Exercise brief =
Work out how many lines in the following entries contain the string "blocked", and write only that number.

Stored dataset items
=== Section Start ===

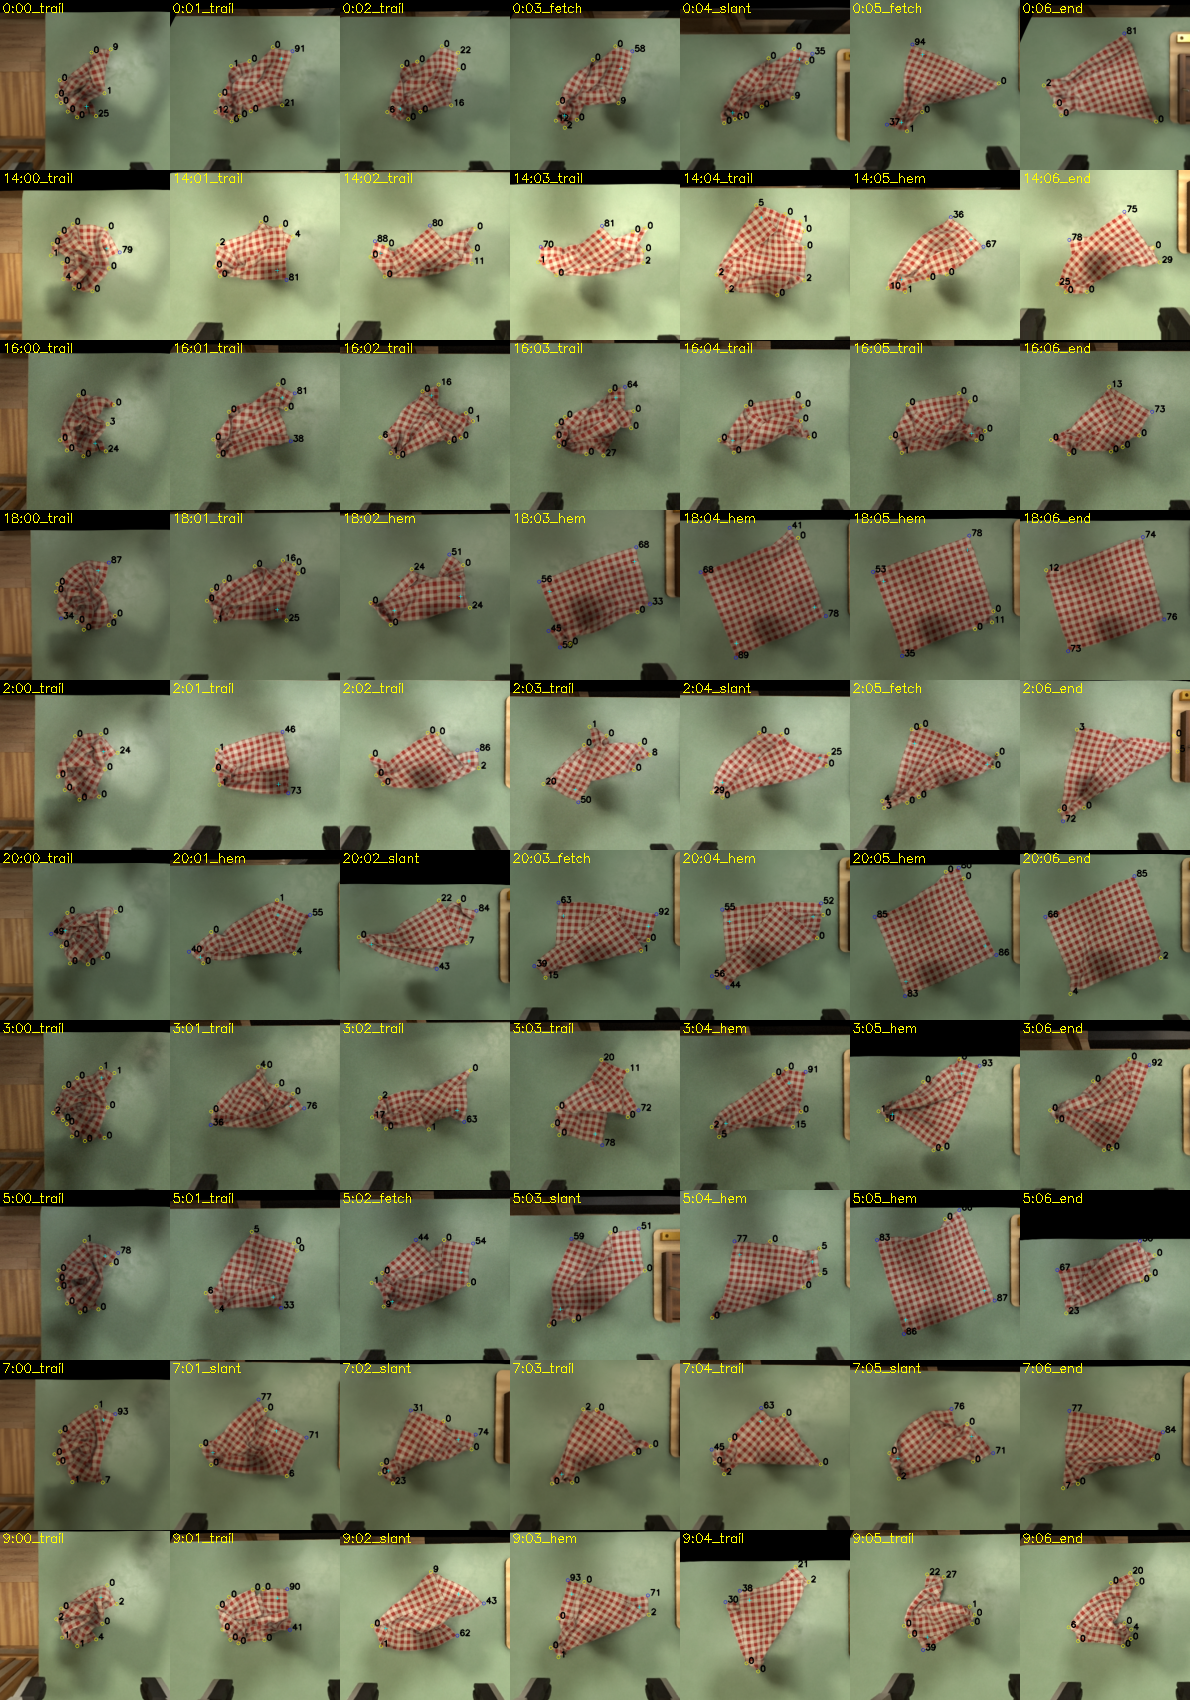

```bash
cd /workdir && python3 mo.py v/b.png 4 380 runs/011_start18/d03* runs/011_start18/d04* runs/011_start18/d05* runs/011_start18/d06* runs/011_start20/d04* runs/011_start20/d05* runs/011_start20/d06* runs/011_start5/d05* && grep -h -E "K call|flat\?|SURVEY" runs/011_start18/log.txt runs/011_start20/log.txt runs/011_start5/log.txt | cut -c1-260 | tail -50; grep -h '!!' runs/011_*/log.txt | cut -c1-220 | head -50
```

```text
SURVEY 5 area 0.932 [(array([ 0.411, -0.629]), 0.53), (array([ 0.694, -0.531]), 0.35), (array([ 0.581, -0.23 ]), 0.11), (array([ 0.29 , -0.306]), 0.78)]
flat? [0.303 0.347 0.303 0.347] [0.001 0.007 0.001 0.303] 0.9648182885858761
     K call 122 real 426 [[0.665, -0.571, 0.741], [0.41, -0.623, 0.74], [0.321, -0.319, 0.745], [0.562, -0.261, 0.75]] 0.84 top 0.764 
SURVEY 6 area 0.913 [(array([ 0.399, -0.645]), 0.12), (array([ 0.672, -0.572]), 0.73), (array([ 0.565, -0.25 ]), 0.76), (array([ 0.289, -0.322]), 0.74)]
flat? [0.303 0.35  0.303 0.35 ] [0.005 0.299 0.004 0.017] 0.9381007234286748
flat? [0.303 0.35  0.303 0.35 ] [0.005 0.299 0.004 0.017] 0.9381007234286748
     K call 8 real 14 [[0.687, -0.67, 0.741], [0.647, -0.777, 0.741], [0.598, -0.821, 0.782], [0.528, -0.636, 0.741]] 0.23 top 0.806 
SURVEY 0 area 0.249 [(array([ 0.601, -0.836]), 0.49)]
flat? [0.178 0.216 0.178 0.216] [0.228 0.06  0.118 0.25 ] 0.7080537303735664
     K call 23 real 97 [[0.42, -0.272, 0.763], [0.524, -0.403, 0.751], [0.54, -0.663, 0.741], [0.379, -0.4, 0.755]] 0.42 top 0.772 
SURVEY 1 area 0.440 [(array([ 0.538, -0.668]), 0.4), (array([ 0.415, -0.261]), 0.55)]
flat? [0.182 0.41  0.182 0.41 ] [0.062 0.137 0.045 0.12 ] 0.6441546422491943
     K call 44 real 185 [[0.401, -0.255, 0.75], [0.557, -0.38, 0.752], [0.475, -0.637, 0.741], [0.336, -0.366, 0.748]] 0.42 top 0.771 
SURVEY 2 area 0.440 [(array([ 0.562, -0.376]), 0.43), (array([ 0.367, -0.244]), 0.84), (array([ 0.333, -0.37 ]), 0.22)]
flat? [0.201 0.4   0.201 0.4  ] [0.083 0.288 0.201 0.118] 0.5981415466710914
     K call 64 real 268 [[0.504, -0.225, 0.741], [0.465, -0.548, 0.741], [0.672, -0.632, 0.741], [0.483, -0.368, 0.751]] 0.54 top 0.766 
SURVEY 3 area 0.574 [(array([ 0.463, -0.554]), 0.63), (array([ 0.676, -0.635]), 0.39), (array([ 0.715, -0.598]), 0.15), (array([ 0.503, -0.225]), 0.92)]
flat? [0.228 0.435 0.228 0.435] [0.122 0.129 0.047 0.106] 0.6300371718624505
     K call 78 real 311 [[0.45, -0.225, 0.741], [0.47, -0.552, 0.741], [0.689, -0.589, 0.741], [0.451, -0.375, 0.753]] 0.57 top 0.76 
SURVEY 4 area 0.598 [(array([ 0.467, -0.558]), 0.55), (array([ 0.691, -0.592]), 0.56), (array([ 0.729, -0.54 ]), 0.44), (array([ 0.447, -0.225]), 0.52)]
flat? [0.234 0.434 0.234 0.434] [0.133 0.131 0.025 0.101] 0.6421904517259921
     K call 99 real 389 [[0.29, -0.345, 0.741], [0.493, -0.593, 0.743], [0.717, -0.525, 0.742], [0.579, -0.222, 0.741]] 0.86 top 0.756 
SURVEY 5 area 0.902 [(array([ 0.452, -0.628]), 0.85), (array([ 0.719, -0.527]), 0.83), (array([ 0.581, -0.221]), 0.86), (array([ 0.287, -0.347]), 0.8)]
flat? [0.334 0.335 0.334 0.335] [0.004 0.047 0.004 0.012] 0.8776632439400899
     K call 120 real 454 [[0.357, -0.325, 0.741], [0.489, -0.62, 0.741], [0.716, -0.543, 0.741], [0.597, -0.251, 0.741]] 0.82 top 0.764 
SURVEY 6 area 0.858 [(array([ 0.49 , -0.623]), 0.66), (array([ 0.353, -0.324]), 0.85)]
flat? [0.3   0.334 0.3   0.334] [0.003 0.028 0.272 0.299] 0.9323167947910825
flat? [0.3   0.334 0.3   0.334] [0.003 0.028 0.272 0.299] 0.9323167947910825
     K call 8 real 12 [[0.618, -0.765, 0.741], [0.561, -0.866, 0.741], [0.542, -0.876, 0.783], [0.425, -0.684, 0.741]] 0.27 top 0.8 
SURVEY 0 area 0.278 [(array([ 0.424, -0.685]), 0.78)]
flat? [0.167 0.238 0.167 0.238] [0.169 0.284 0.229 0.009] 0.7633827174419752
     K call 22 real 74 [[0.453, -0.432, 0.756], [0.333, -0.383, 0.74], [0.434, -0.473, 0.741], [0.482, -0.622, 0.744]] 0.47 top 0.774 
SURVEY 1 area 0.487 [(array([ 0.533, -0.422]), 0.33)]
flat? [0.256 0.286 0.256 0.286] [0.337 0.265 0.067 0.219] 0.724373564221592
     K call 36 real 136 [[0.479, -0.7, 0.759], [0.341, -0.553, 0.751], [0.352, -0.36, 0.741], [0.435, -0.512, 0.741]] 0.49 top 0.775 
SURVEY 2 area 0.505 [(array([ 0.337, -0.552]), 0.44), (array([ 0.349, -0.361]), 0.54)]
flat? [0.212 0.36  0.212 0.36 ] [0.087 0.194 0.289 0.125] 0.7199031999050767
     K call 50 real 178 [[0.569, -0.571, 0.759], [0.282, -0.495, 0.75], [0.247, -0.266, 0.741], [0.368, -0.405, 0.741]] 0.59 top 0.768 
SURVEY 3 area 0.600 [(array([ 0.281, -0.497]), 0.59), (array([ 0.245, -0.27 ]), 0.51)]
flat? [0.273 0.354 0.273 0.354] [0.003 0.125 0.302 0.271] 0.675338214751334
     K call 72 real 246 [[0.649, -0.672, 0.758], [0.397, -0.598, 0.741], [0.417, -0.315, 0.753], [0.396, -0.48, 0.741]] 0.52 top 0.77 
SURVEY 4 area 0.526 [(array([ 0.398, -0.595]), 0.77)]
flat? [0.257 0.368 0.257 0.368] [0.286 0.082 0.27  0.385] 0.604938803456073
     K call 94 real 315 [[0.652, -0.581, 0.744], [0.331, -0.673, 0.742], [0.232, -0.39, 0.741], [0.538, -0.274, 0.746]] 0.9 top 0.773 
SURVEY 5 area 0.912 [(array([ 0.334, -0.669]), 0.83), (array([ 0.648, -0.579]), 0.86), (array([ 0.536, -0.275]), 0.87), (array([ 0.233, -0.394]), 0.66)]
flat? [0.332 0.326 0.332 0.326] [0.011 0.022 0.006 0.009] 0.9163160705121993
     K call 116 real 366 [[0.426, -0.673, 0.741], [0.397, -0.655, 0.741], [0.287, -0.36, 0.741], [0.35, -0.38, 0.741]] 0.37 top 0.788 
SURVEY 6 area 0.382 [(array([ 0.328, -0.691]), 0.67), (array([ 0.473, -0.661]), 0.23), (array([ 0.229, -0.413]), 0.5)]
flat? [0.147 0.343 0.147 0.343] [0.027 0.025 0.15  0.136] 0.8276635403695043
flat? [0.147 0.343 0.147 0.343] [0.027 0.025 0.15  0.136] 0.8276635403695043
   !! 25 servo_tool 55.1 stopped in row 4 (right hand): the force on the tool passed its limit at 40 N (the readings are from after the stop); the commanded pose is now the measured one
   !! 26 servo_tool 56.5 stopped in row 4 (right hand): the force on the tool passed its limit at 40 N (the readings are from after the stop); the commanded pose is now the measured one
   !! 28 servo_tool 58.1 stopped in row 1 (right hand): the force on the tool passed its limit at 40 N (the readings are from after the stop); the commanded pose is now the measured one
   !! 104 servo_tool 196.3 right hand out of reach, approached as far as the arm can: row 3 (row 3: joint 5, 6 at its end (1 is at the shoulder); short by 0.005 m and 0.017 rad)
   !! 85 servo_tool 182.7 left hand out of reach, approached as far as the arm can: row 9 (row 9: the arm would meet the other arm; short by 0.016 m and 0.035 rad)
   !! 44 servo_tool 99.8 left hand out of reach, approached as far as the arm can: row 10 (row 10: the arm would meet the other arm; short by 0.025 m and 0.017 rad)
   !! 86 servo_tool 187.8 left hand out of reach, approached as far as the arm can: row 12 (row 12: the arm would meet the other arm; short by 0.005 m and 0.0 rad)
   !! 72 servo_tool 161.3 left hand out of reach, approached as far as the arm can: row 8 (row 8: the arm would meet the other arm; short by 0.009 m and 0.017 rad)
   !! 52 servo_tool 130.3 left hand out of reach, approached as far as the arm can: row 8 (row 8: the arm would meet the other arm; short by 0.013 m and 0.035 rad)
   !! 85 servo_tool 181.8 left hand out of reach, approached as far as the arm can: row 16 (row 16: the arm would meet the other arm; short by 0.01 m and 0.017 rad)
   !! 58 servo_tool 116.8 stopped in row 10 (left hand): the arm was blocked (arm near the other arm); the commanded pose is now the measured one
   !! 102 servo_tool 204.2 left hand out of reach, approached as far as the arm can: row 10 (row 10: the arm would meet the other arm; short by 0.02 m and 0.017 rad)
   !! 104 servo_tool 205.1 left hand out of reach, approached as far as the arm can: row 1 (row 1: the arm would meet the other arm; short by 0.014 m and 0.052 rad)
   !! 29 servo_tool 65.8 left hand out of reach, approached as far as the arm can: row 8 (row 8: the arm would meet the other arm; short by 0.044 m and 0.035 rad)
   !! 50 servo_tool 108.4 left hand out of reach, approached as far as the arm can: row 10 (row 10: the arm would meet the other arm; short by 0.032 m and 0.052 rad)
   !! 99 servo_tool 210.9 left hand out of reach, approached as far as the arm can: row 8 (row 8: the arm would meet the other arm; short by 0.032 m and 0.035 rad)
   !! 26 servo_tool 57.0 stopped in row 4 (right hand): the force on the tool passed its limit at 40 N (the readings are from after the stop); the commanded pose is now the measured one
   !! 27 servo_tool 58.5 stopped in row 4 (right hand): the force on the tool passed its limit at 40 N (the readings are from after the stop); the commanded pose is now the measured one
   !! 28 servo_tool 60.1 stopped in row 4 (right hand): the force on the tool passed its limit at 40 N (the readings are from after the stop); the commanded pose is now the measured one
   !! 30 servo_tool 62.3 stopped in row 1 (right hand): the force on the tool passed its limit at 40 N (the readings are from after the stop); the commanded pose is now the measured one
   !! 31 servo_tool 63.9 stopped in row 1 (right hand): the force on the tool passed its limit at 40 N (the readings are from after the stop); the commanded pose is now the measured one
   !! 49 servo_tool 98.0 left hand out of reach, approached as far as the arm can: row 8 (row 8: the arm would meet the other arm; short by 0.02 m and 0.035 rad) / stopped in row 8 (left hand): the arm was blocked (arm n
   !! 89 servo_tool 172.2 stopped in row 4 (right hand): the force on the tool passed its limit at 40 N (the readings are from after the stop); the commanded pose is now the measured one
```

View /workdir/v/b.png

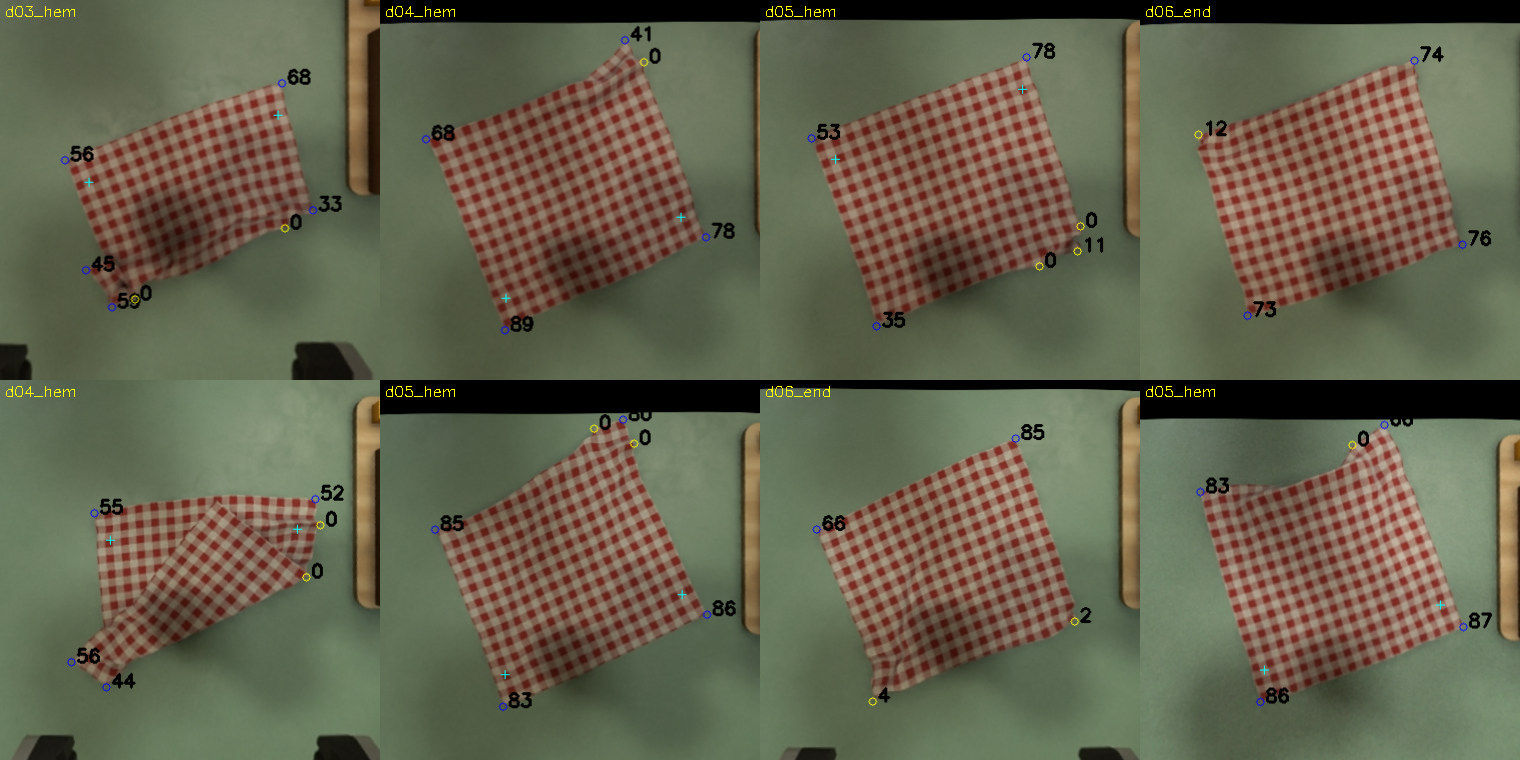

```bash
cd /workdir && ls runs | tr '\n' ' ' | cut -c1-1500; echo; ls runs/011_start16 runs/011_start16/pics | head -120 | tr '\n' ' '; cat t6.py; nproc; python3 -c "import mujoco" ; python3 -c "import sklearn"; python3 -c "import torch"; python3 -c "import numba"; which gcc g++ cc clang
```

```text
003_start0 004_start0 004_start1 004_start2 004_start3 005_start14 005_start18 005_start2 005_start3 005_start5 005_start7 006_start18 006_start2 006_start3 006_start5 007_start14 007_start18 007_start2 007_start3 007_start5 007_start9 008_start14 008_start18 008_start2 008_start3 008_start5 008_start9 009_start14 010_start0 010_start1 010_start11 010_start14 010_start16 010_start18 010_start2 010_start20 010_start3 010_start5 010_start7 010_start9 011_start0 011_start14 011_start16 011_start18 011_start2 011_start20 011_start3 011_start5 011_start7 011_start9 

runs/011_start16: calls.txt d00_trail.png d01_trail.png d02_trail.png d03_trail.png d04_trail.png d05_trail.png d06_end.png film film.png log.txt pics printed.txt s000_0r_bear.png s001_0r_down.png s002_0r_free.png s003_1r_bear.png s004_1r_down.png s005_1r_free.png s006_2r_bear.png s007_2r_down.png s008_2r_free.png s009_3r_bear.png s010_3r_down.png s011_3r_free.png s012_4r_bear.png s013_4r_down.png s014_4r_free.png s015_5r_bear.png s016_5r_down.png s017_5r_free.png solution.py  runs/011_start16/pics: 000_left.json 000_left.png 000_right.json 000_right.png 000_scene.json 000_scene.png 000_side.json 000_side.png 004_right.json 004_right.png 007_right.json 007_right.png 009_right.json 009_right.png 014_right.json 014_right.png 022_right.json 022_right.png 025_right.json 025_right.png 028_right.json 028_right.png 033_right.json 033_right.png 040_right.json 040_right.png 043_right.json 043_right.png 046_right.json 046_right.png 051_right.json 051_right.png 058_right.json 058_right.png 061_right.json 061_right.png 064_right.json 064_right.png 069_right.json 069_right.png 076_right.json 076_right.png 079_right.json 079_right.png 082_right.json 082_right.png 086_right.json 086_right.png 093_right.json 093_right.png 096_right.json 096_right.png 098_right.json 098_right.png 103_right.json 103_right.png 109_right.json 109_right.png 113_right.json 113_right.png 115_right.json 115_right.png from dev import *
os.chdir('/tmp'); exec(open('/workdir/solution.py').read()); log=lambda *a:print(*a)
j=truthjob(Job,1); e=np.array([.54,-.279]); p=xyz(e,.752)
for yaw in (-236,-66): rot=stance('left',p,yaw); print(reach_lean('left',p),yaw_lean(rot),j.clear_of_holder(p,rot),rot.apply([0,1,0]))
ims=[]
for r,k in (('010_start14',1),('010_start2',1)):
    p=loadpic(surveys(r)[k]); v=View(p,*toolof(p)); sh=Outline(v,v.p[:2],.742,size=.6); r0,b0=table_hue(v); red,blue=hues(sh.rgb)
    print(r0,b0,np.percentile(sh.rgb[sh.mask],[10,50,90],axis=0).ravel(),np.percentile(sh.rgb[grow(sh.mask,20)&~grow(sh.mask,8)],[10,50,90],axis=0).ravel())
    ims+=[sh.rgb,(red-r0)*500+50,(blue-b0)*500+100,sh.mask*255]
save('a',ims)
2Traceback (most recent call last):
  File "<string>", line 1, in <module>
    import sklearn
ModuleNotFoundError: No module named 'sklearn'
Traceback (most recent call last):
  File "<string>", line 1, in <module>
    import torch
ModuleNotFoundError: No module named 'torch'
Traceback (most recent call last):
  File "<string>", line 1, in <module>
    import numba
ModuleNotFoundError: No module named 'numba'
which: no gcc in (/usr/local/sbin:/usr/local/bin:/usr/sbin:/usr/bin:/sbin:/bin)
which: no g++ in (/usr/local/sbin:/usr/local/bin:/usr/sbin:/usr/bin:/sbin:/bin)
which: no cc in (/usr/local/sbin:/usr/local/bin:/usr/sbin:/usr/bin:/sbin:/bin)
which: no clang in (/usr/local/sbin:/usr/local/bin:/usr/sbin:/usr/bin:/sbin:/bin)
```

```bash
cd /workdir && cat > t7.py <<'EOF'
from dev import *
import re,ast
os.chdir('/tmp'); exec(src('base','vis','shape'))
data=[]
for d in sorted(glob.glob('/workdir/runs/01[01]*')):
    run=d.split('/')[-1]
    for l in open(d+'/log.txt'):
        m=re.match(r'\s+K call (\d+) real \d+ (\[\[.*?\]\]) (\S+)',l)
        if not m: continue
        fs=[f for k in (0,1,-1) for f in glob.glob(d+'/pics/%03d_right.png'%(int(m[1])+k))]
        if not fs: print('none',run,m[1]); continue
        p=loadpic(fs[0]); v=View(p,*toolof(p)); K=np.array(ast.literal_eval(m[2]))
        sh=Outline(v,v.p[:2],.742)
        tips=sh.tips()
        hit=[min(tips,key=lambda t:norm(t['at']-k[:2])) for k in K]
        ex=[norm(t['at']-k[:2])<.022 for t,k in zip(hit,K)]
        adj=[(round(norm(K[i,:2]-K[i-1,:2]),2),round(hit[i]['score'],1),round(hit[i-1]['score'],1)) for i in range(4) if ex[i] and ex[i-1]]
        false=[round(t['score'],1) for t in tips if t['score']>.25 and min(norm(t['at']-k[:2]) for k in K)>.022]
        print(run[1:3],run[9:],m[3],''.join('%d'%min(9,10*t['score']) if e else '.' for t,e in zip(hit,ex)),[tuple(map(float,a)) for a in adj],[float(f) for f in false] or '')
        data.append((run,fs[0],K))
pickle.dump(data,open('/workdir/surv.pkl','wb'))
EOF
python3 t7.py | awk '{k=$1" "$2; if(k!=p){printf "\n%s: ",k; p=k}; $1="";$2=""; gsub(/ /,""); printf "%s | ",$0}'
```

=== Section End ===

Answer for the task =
2